Recently I saw a 13-year-old girl in surgery, let's call her Kelly, with her mum. Kelly's teacher at school had suggested she see her GP as her mood seemed to be low and they had seen evidence of wrist cutting. Earlier this year Kelly had disclosed to a teacher that she had been repeatedly sexually abused by her uncle and a court case was pending. The police inquiries had been ‘endless’, according to her mum and had resulted in her missing almost 2 weeks of school, which made her reintegration all the more difficult. She was referred to an inclusion centre within the school which offers smaller classes as she was unable to cope with the mainstream programme. Both Kelly and her mum were told by the police that she would not be able to have any counselling until the court case was concluded. She was referred to a ‘child protection’ social worker who repeated this message and informed the school that Kelly was not to have any form of counselling since it may compromise her testimony.

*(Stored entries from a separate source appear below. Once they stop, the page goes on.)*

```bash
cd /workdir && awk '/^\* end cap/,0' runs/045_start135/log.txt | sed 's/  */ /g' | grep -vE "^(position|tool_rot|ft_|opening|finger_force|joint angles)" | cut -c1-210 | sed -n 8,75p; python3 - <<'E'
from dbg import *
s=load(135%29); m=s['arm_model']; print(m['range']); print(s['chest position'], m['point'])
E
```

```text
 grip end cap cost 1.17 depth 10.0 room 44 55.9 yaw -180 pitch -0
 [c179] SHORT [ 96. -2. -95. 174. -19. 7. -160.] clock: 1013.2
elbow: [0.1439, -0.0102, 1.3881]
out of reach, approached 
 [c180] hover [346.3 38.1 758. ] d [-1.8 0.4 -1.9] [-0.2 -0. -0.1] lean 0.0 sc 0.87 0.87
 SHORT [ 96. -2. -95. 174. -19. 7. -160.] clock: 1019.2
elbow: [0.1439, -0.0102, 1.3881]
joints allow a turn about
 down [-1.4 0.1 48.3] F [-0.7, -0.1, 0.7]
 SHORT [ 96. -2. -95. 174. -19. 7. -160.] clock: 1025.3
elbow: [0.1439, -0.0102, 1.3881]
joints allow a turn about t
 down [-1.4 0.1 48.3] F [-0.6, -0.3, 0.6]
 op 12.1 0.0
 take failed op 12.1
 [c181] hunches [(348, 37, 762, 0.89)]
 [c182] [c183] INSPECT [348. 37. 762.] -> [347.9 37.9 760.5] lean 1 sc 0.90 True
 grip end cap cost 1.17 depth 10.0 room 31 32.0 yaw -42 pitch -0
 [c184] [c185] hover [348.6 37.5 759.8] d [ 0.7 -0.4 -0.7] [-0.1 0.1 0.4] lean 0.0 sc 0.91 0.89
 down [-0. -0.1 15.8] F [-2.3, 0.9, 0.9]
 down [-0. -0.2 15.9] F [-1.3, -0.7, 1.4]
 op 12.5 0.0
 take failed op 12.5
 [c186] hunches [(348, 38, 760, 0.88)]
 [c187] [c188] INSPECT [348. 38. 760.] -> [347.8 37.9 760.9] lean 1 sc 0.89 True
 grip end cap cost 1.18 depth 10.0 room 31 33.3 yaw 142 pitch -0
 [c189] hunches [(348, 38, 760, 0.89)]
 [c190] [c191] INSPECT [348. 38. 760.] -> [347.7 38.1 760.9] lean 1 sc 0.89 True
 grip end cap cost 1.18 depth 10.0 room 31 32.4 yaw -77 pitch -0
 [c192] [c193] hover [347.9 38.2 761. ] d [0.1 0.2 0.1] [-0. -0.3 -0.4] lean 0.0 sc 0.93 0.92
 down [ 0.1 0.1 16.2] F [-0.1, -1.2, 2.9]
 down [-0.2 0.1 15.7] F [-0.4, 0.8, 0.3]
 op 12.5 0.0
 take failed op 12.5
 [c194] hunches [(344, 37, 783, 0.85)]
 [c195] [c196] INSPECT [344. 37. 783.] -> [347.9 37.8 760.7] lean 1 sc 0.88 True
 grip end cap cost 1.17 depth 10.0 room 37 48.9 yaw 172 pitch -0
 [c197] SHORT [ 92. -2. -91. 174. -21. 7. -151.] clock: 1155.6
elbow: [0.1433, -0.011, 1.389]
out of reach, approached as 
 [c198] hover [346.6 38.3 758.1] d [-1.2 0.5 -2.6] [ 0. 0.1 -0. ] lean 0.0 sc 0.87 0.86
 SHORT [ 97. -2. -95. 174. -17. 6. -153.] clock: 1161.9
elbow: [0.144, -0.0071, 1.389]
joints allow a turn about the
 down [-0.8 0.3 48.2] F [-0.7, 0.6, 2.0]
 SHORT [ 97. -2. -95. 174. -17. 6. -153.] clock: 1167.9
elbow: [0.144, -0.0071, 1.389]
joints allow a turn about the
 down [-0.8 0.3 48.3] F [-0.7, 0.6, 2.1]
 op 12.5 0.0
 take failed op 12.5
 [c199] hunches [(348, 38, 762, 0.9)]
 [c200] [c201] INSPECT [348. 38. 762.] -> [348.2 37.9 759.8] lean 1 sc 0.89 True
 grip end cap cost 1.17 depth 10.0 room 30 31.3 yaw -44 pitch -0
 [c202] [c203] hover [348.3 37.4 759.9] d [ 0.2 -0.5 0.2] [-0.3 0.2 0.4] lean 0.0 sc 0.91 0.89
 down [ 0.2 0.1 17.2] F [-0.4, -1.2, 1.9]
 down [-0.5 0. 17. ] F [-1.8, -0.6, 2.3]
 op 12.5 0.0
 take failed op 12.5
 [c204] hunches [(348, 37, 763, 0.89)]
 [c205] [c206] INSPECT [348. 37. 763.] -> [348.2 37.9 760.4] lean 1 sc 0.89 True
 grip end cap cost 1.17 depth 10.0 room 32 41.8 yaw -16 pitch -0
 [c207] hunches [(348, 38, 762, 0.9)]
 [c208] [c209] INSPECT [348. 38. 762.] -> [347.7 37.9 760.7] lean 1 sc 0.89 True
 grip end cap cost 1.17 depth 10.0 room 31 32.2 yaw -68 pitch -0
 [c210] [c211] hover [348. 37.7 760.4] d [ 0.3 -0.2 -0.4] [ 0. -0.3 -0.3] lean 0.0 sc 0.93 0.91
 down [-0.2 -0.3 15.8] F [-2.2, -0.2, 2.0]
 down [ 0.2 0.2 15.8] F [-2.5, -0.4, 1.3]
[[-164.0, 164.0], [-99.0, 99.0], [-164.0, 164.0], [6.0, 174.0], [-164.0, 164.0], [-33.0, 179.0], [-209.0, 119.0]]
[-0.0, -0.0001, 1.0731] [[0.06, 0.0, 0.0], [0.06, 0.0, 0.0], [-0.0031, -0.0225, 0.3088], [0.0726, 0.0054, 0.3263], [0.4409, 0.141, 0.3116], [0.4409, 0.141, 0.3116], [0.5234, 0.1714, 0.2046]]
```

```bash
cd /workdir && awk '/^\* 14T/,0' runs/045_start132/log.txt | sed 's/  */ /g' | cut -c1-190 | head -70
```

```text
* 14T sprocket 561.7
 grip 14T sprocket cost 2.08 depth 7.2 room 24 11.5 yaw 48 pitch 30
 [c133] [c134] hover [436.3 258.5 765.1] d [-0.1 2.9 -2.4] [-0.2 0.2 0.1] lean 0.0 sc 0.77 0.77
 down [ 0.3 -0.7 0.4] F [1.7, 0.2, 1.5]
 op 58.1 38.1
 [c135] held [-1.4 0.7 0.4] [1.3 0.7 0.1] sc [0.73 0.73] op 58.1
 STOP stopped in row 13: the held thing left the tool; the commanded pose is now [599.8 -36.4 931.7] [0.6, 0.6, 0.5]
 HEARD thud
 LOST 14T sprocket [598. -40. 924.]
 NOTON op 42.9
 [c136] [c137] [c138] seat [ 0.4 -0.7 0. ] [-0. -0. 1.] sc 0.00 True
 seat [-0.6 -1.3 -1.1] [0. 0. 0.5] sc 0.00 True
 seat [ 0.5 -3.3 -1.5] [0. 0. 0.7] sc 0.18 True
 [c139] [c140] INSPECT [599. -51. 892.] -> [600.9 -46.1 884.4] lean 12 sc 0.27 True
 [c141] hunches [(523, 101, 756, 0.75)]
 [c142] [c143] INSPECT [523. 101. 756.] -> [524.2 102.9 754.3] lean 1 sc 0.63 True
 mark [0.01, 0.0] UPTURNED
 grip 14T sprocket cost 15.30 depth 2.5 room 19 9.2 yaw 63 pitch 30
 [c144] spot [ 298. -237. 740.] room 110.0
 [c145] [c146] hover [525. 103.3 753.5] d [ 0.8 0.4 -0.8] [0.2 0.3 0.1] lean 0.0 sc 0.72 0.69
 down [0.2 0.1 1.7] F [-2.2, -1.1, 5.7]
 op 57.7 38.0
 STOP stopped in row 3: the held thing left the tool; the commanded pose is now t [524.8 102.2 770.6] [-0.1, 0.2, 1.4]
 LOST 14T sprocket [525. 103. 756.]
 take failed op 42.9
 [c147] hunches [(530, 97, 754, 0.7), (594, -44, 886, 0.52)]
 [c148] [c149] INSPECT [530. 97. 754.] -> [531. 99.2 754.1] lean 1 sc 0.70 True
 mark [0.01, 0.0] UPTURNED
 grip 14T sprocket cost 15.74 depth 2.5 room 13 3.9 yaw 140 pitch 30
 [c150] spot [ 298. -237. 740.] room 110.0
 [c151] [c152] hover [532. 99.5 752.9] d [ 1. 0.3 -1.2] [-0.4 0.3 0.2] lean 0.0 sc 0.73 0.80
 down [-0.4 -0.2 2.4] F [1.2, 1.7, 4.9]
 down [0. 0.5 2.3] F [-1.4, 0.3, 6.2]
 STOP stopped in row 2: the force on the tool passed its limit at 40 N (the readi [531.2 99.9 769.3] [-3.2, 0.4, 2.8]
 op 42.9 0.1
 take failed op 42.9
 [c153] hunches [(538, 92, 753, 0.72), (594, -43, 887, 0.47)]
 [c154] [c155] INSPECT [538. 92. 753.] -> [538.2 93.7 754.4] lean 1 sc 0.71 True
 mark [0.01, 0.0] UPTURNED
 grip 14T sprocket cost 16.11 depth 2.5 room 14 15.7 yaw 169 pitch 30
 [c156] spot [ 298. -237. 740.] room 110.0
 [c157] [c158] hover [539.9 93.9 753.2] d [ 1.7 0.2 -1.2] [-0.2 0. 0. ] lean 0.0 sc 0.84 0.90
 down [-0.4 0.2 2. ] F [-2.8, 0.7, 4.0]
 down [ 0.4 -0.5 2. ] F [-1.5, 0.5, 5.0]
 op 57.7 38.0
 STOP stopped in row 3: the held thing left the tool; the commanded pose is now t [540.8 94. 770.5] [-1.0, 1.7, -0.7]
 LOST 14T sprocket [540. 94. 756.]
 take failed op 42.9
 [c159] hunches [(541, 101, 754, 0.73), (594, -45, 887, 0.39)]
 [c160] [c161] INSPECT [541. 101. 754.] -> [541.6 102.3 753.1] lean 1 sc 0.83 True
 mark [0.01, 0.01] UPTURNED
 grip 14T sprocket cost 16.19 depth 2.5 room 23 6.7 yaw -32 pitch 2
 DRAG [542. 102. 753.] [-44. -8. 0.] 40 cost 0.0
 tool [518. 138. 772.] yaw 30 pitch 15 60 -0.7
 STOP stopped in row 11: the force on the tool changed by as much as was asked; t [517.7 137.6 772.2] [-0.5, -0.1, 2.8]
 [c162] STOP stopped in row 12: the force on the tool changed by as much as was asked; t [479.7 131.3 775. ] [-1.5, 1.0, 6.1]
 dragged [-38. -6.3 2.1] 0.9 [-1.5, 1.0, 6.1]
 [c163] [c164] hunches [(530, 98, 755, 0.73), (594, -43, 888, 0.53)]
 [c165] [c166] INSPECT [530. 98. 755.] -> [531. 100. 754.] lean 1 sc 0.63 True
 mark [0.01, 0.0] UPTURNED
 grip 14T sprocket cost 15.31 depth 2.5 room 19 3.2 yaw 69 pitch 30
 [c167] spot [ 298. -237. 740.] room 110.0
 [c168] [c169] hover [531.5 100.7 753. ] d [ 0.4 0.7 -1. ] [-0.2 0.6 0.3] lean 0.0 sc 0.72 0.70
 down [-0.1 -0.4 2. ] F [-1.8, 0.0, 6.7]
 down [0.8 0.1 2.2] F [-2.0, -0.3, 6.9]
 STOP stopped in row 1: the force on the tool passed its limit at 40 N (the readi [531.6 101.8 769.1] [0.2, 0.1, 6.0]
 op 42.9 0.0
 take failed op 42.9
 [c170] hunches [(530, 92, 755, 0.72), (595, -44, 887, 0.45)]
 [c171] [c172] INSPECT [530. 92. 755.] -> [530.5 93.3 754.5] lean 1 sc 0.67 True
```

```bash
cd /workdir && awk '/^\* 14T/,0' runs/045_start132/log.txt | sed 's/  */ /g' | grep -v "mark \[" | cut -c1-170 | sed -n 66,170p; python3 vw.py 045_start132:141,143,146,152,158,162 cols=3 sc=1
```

By the time Kelly turned up in surgery it was 4 months later and she was self-harming, not sleeping, and constantly arguing with her mum. They both attested to fully expecting their GP to also say they would not be able to talk to Kelly about her emotional wellbeing until the court case was over. They had effectively been silenced. No doubt the perpetrator of the abuse, carried out over a number of years, had also told Kelly she had no right to speak.
As a GP offering extended appointments for young people experiencing emotional distress associated with psychological problems, I have access to clinical supervision. When I explained the situation to the child psychiatrist offering supervision he directed me to Home Office guidelines1 which address in detail the tension between the potential contamination of evidence which may compromise a successful prosecution and the best interests of the child. They begin with the UN Convention on the rights of the child:
‘When adults or organizations make decisions which affect children they must also think about what would be best for the child’ (Article 3).2
Unfortunately the social worker was unaware of the guidelines. In addition she told me that both she and her manager were employed by an agency and lacked experience in this area and that furthermore she had found it ‘impossible’ to identify locally-based counsellors who were prepared to work with children who had disclosed sexual abuse where there was a pending court case. They were fearful of being called as witnesses and were unwilling to accept new referrals.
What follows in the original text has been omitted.